Err, but people who are found not guilty by reason of insanity are then locked up to keep other people safe from them.

I think how long they are locked up if at all depends on the crime and how the treatment goes. I certainly was not suggesting people who are a danger to others should just be free to roam around. My point was the existence of that indicates that if one is not in a state they can control their behavior then they can't legally be held accountable. But that was sort of an extreme example...I mean I've certainly never injured anyone, I tried fighting off my siblings because I was at the moment convinced they where attacking me the reality was they where stopping me from breaking everything in my room. I feel guilty about it but I was not even close to rational during that time hell i can't even remember half of it. Luckily my brother was smart about it and just restrained me till I stopped trying to fight but he knew I wasn't thinking even close to rationally and likely wouldn't be able to stop on my own. I would probably disagree if I got charged with 'attempted assault' as it was more attempted self defense against a threat that wasn't real that I thought was. I did go to the psych ward first thing in the morning however which I feel was the responsible thing to do.

If someone is hurting you then you should stop them from hurting you even if they don't appreciate you stopping them. I don't see why "I didn't mean to" is supposed to excuse anything.


I mostly agree, however I was talking about something a little more complex than 'I didn't mean to' I am talking about not being yourself, having no comprehension of what is going on, convinced you're under attack.
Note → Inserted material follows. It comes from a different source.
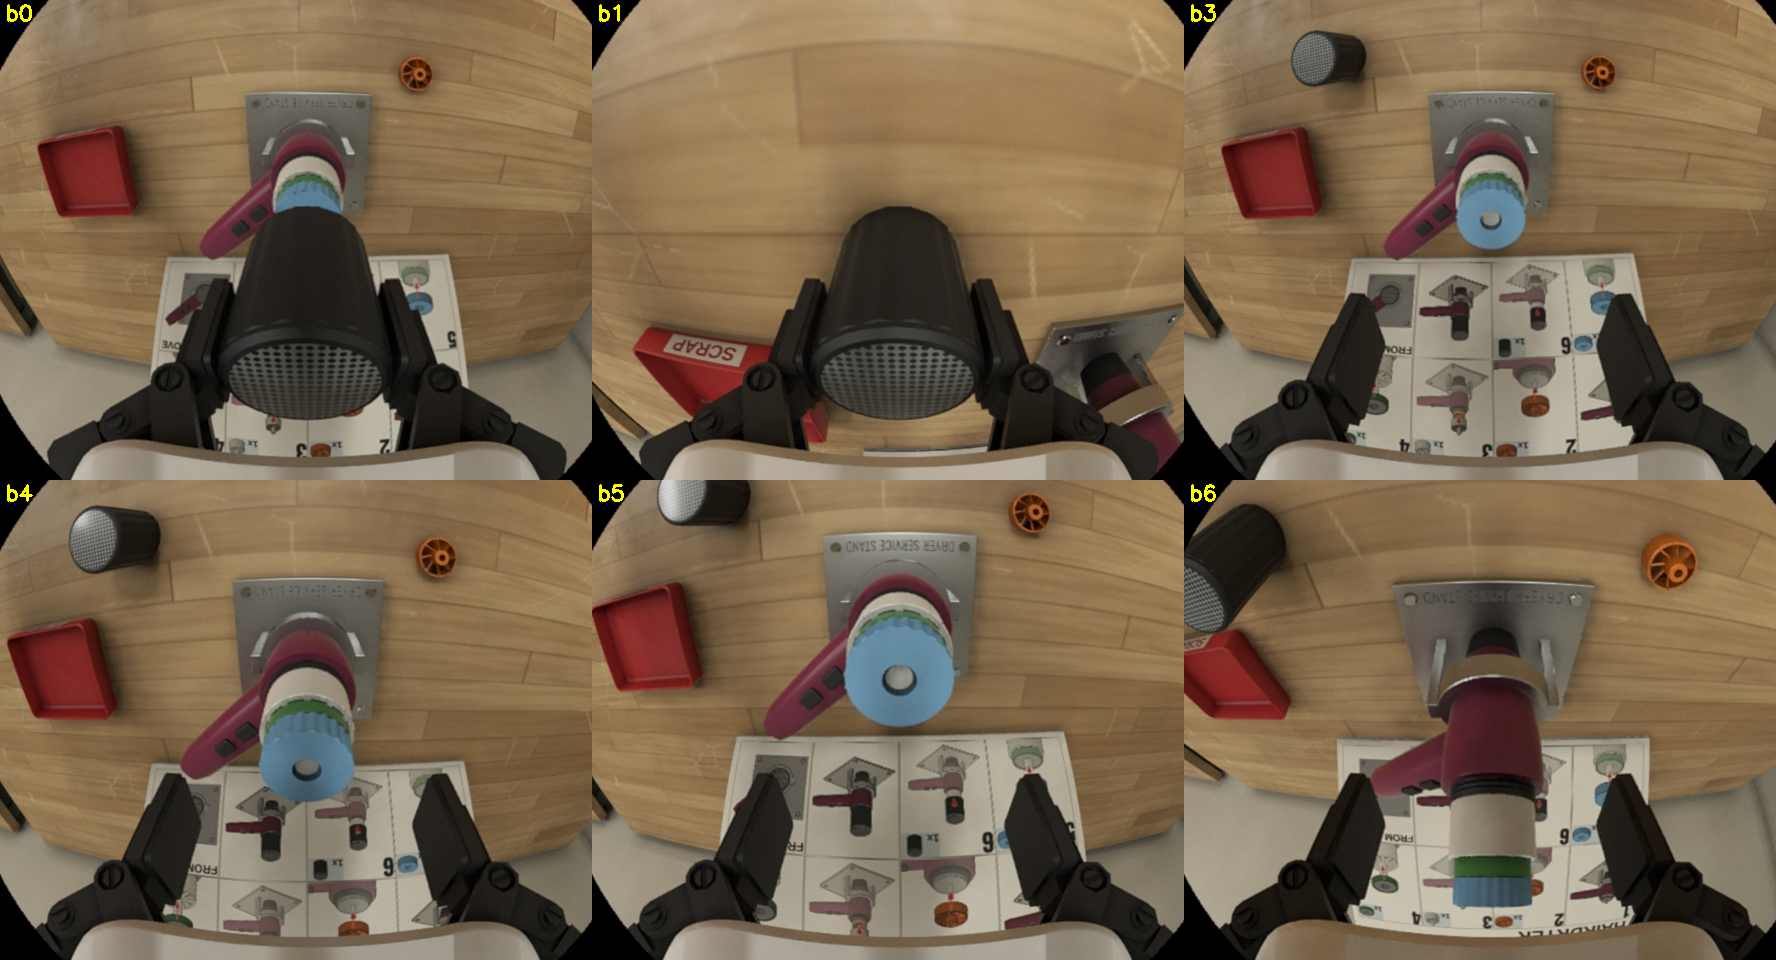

Obviously if someone is hurting you they should be stopped regardless of reason, however what is going on within someones mind does play a role and that has to be considered.

I don't know sometimes I get the feeling people expect those with mental illnesses to live up to even higher standards than people without. Mental issues interfere with behavior and functioning, there just isn't much way around it. So I guess I don't get how someone is completely accountable for any behavior that even so much as slightly bothers another person when they have a mental illness they did not choose that interferes with their ability to do that.